A NATIONAL POLICY TO
PROTECT PRIVATE PROPERTY RIGHTS
National Endangered Species Act Reform Coalition (NESARC) Meeting
American Farm Bureau Federation Headquarters
November 16, 2004
"We should not yank people's private property
rights to make people comply with regulations."
-Matthew McKeown, Deputy Solicitor, United States Department of
Addressing the Eighth Annual National Conference
on Private Property Rights,
Sponsored by the Property Rights Foundation of America,
Albany, N.Y., October 23, 2004
The Endangered Species Act is a failure, both as a means of establishing
endangered species at secure, stable populations that do not require
expensive, intrusive government intervention to be certain of
viability in the relatively foreseeable future, and as a statute
and regulatory structure that promote freedom, especially private
property rights and private property ownership, which are the
foundations of our constitutional government.
Over many years, numerous changes have been discussed that
would improve the legal climate to overcome these two charges
against the Endangered Species Act. Based on observations on the
intractable deficiencies of the current situation, the Property
Rights Foundation of America would like to offer a series of interrelated
proposals for improvement.
- The Endangered Species Act should not be re-authorized unless
full protection of private property rights is provided.
- Designations of endangered species (threatened, and rare,
etc., -read same meaning below at each reference to endangered
species) should be solely based on peer-reviewed science.
- Selection of habitat to protect endangered species should
be solely based on peer-reviewed science.
- All habitat on private and government-owned property that
has been designated for the protection of endangered species
should be inventoried, whether under federal or state laws.
- All habitat on private and government-owned should be evaluated
and classified, enabling the decision-making process to follow,
with selection of protected area based on quality of habitat,
after favoring government-owned land for designation.

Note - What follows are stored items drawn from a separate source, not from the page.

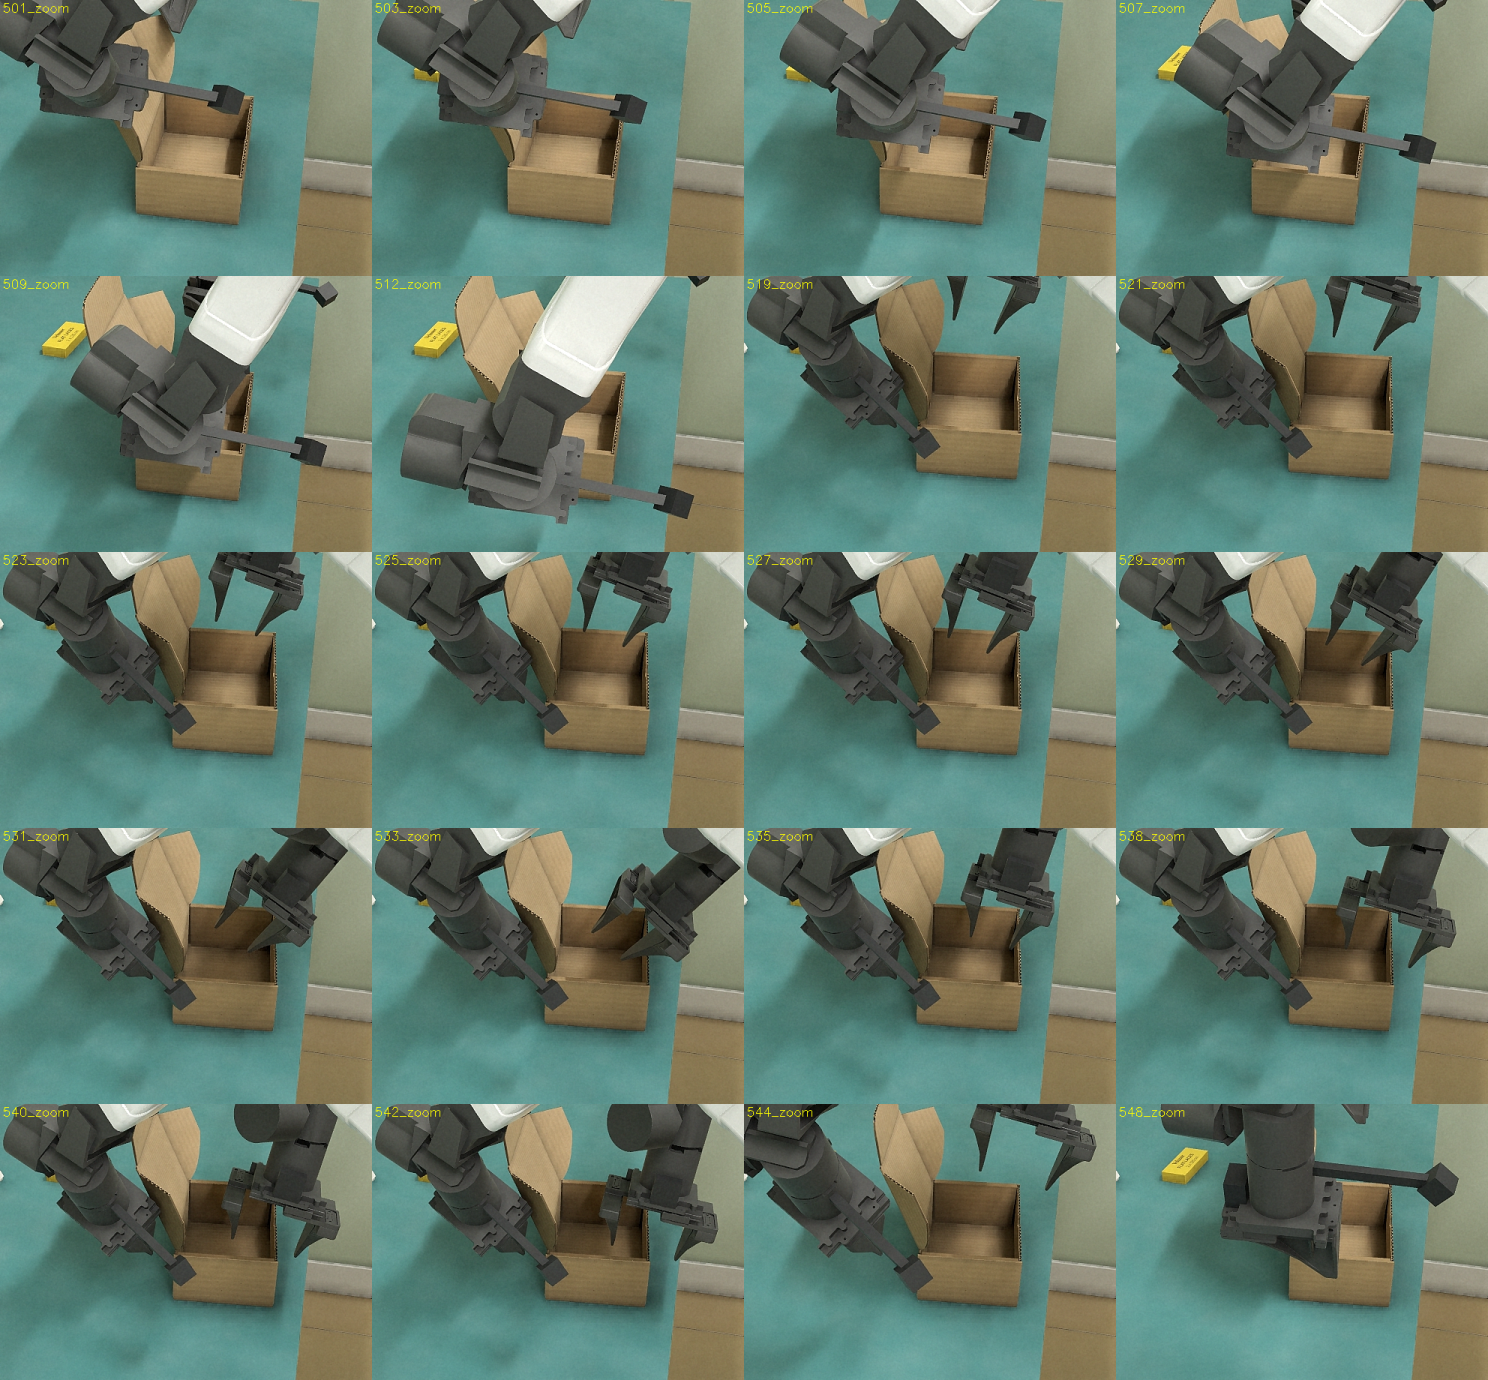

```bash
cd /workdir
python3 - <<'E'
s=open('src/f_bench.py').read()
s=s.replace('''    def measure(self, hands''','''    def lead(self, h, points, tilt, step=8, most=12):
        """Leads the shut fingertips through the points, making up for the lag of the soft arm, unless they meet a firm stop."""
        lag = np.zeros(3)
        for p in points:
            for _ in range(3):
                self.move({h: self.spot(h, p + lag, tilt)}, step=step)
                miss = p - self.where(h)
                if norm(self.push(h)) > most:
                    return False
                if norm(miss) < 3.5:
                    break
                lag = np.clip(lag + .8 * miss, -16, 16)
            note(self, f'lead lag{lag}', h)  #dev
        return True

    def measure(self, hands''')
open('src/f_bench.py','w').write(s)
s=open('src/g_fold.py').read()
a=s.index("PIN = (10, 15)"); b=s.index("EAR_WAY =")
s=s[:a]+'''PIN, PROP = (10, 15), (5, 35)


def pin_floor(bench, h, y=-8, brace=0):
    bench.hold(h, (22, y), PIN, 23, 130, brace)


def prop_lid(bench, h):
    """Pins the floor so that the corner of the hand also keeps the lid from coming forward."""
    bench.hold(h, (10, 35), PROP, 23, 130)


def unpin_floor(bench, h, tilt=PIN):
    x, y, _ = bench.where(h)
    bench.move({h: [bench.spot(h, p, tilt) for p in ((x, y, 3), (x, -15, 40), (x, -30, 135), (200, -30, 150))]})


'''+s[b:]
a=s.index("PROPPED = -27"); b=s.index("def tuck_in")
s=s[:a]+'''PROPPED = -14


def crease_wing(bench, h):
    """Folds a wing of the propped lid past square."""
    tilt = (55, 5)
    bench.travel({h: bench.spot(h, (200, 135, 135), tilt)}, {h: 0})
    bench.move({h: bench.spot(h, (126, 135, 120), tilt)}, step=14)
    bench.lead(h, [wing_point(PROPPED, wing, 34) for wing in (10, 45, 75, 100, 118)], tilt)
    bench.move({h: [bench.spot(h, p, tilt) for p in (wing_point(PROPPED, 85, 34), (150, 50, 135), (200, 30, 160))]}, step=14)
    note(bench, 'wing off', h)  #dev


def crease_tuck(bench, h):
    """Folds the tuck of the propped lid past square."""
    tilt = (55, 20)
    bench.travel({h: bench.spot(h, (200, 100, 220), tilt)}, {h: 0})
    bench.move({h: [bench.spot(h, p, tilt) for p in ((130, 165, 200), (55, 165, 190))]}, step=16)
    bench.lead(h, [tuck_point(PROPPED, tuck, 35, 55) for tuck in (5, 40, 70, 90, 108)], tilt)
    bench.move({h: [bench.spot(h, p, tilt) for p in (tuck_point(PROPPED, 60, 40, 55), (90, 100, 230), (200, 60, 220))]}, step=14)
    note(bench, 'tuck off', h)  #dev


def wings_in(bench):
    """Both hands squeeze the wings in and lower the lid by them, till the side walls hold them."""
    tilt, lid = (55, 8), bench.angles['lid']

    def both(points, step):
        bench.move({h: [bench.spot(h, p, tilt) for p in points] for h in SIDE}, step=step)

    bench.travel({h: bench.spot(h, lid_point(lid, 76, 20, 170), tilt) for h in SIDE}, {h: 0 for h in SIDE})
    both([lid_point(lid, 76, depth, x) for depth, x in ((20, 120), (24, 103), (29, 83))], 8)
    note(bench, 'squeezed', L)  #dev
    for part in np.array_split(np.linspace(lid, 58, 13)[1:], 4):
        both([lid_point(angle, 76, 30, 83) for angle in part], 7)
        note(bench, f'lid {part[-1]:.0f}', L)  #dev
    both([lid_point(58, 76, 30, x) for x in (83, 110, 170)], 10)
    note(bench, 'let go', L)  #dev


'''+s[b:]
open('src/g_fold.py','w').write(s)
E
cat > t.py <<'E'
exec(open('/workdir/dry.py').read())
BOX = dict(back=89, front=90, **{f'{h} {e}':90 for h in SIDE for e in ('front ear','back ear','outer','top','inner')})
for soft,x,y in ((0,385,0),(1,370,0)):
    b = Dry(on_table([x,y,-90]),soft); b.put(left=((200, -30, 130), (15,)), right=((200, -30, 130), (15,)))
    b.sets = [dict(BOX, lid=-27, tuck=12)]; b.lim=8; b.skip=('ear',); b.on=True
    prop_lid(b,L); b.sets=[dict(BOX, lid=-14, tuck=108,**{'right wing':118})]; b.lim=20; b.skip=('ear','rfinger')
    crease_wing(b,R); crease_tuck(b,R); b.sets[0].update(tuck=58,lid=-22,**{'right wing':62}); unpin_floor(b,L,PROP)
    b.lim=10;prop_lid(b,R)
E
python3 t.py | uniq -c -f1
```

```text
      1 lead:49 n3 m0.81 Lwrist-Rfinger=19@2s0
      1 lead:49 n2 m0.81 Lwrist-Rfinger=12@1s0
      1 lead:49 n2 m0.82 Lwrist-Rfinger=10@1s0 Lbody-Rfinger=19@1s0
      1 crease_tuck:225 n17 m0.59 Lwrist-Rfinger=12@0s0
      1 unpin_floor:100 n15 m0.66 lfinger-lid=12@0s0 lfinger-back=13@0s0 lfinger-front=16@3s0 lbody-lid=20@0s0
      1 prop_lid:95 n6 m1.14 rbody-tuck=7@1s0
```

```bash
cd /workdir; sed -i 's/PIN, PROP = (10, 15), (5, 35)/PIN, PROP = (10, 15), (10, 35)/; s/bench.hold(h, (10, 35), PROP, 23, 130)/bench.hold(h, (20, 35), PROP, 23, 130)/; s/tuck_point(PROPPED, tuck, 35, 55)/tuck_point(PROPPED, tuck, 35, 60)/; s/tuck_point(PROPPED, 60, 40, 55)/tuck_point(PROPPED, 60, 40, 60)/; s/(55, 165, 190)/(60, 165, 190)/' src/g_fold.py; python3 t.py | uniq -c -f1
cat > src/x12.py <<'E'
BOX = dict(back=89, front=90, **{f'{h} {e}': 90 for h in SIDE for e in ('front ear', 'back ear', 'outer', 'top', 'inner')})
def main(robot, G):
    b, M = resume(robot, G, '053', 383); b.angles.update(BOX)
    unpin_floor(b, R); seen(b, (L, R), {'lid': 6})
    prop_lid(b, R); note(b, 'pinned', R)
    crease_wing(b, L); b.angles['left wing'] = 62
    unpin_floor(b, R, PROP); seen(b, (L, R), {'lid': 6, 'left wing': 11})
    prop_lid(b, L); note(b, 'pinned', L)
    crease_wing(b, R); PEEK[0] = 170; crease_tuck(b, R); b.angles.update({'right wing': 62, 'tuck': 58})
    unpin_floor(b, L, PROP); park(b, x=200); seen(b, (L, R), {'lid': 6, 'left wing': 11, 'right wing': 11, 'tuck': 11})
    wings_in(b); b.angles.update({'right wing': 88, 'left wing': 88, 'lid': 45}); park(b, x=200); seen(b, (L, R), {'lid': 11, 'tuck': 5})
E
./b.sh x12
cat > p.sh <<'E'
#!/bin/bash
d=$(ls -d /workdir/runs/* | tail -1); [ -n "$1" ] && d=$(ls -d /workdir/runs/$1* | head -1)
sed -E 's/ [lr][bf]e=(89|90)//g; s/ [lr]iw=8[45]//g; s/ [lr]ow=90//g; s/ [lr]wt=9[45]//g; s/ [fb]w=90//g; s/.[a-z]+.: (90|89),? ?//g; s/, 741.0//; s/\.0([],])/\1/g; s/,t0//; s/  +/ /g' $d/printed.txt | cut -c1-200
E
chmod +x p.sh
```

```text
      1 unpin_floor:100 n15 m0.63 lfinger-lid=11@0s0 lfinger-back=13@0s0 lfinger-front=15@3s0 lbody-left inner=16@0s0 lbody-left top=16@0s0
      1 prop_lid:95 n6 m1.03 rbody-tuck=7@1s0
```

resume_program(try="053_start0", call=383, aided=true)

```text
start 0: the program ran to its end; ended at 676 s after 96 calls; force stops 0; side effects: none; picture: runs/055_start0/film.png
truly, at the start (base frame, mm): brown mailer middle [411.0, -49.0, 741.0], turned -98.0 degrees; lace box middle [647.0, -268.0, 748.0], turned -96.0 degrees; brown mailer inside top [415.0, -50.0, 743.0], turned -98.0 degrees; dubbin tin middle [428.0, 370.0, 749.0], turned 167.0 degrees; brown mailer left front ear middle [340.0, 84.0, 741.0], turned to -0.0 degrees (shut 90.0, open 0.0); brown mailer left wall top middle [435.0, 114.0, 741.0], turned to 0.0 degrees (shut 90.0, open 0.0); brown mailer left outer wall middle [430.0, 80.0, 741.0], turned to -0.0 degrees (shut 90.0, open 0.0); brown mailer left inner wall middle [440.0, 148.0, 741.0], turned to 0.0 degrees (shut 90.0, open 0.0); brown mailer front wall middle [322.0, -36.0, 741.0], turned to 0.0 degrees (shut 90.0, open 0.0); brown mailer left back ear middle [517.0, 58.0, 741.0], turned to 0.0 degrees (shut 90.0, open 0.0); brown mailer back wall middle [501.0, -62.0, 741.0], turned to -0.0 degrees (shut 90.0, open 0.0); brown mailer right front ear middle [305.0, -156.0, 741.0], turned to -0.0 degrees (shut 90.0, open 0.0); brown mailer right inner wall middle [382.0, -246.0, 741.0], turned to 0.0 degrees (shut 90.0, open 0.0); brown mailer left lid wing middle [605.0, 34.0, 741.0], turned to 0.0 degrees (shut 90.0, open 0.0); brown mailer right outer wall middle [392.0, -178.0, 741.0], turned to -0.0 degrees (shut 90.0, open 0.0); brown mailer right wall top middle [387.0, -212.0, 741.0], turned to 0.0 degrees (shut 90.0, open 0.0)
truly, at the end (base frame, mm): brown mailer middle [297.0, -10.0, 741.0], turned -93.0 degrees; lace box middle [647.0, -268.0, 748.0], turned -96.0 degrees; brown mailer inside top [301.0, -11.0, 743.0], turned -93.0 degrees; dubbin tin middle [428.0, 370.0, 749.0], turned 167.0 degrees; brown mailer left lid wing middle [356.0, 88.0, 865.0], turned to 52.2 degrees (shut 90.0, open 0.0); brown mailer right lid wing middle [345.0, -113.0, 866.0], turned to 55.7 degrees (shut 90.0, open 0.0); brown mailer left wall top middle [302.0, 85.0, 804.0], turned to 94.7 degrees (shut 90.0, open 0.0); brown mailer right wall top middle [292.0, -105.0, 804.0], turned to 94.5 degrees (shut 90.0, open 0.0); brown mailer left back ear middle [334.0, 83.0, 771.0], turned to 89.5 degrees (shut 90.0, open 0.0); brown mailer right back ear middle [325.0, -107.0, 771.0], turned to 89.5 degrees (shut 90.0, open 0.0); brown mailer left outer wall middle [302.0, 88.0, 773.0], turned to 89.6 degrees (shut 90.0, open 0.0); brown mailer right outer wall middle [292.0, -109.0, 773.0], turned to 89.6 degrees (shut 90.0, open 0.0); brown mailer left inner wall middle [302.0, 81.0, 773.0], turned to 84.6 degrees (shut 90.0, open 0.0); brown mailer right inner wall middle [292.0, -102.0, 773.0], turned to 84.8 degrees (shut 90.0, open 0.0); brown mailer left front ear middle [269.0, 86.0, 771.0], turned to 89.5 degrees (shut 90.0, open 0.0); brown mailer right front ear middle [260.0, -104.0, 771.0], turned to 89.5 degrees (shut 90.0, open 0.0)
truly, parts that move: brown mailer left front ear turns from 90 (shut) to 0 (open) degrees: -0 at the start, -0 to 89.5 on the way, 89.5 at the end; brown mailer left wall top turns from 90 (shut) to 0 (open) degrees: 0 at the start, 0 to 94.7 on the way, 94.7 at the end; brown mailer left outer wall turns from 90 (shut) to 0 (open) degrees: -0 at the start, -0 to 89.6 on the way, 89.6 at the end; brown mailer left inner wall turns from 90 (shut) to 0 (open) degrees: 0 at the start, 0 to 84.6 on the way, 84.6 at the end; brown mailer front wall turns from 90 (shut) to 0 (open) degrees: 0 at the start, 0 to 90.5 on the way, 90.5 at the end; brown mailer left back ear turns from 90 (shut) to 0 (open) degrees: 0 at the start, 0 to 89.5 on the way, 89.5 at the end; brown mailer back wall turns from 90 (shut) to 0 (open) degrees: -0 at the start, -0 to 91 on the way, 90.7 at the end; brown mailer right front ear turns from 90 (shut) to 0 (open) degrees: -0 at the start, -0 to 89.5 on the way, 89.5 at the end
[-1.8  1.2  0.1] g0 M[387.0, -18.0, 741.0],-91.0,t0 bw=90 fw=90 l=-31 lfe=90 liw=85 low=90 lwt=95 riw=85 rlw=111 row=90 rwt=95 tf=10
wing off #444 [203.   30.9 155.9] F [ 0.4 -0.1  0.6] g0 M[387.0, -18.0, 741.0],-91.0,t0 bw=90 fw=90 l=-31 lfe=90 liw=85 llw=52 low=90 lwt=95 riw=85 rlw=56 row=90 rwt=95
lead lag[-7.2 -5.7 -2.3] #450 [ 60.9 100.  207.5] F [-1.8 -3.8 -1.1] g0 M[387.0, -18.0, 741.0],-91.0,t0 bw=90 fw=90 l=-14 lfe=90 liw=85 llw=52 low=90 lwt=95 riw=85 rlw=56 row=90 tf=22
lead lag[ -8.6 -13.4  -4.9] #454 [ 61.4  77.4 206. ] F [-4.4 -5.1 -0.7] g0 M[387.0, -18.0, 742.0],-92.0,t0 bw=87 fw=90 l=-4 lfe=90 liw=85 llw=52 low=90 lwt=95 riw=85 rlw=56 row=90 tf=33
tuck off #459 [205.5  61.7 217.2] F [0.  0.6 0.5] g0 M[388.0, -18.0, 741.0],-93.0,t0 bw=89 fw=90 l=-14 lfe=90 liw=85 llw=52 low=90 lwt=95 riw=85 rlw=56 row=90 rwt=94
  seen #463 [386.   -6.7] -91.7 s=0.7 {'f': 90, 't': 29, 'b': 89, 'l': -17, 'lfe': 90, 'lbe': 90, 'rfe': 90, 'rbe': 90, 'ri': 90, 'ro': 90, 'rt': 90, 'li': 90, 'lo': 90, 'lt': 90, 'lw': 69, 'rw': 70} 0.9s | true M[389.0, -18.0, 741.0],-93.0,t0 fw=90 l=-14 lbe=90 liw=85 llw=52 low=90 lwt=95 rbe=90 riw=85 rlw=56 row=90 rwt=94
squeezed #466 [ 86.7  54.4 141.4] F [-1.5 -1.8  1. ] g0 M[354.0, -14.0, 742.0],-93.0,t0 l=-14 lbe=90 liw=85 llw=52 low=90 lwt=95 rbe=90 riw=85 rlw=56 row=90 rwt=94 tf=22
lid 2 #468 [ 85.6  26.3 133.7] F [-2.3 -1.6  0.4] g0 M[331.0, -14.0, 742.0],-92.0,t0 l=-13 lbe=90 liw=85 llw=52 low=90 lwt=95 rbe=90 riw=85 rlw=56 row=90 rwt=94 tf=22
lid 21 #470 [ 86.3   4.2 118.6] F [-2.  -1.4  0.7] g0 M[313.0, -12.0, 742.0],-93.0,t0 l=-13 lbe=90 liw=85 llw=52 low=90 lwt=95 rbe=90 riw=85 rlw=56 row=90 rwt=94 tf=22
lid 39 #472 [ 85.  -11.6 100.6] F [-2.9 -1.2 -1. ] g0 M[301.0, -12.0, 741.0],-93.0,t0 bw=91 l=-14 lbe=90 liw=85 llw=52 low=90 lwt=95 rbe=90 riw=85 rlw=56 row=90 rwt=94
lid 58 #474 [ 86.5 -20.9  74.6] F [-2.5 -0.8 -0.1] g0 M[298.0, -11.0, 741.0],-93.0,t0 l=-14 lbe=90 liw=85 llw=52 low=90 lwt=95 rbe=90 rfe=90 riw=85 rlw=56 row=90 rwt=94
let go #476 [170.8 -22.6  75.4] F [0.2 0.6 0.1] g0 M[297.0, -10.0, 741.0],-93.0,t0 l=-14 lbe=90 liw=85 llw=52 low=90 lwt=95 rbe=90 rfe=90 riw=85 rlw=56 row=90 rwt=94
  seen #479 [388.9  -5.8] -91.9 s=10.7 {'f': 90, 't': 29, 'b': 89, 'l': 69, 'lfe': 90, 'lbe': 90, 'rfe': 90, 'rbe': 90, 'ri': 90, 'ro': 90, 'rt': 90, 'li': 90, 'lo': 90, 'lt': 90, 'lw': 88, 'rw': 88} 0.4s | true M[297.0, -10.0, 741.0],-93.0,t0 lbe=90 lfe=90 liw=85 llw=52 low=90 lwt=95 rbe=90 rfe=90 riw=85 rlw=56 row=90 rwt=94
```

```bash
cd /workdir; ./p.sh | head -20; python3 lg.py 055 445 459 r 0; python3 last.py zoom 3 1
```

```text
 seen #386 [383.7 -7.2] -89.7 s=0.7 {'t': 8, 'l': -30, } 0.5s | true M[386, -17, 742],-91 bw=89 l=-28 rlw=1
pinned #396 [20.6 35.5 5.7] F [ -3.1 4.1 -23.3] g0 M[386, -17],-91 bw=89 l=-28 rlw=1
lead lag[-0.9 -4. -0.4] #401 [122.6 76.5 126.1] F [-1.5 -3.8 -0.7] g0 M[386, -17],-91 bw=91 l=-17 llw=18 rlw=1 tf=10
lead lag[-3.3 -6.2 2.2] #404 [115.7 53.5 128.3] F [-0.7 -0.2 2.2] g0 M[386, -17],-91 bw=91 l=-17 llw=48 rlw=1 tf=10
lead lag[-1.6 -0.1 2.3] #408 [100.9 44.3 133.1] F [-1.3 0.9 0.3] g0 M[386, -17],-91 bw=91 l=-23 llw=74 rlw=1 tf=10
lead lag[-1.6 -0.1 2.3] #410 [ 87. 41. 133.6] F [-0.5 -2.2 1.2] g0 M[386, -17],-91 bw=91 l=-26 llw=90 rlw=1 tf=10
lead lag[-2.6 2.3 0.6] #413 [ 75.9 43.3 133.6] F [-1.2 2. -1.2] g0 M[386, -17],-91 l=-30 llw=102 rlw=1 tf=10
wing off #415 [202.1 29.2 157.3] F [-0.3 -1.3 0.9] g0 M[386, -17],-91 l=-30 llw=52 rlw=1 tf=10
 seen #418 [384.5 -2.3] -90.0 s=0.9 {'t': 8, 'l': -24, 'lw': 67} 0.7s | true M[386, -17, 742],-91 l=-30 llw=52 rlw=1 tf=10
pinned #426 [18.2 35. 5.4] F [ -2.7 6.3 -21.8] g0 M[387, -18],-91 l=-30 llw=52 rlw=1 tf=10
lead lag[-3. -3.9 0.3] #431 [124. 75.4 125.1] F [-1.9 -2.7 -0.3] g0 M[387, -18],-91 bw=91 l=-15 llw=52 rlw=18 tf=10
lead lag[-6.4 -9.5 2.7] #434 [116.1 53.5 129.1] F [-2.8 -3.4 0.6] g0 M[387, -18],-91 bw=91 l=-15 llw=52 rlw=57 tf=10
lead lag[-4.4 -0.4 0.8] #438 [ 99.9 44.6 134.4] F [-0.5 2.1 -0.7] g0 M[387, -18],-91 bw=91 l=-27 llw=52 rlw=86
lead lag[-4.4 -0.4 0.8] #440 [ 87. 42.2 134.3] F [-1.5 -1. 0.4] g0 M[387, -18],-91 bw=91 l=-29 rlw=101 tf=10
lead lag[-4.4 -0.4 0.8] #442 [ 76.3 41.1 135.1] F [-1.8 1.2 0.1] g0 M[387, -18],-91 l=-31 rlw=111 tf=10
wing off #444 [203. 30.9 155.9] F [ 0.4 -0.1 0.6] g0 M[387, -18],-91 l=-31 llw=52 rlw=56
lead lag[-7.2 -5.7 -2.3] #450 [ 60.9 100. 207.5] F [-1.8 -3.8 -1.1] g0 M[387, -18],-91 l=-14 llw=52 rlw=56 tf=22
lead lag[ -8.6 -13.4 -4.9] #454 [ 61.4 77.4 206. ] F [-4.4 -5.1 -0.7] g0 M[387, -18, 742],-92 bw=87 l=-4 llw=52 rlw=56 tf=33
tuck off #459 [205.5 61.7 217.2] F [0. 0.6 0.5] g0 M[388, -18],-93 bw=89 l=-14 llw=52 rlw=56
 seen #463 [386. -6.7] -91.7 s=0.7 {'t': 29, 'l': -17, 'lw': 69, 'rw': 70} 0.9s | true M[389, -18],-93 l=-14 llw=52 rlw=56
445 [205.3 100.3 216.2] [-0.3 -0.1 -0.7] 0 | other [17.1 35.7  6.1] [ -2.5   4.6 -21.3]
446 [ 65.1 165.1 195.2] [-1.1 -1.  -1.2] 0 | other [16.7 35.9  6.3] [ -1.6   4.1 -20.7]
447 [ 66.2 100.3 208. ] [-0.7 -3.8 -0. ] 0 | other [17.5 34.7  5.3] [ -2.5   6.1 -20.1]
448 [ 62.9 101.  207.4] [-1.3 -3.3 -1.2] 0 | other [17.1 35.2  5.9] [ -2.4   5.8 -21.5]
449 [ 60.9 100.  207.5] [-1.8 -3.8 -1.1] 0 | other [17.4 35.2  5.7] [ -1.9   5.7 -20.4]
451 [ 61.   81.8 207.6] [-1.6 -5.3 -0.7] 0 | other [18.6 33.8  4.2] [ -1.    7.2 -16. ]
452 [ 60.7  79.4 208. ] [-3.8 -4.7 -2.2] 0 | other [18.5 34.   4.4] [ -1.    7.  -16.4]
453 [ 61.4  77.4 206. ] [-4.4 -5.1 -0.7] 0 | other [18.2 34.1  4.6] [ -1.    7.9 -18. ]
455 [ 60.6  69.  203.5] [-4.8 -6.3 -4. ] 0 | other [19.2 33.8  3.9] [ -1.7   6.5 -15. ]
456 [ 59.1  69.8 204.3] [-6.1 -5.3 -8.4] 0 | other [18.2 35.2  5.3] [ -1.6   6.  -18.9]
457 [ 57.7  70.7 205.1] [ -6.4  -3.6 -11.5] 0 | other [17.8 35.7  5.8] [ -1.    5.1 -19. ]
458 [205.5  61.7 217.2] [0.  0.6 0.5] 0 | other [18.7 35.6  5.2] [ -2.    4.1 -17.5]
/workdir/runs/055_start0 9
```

- A peer-reviewed national plan for protected habitat required
to protect each endangered species should be promulgated, while
maximizing the overlap of protected habitat for differing species
in any geographic area, to minimize the geographic area to be
designated protected habitat. Government-owned land should be
favored for protected habitat, to minimize protected habitat
designated on private land.
- No new restrictions on private property should be imposed
until the national habitat protection plan is completed and mapped,
public hearings held, and the plan is officially promulgated.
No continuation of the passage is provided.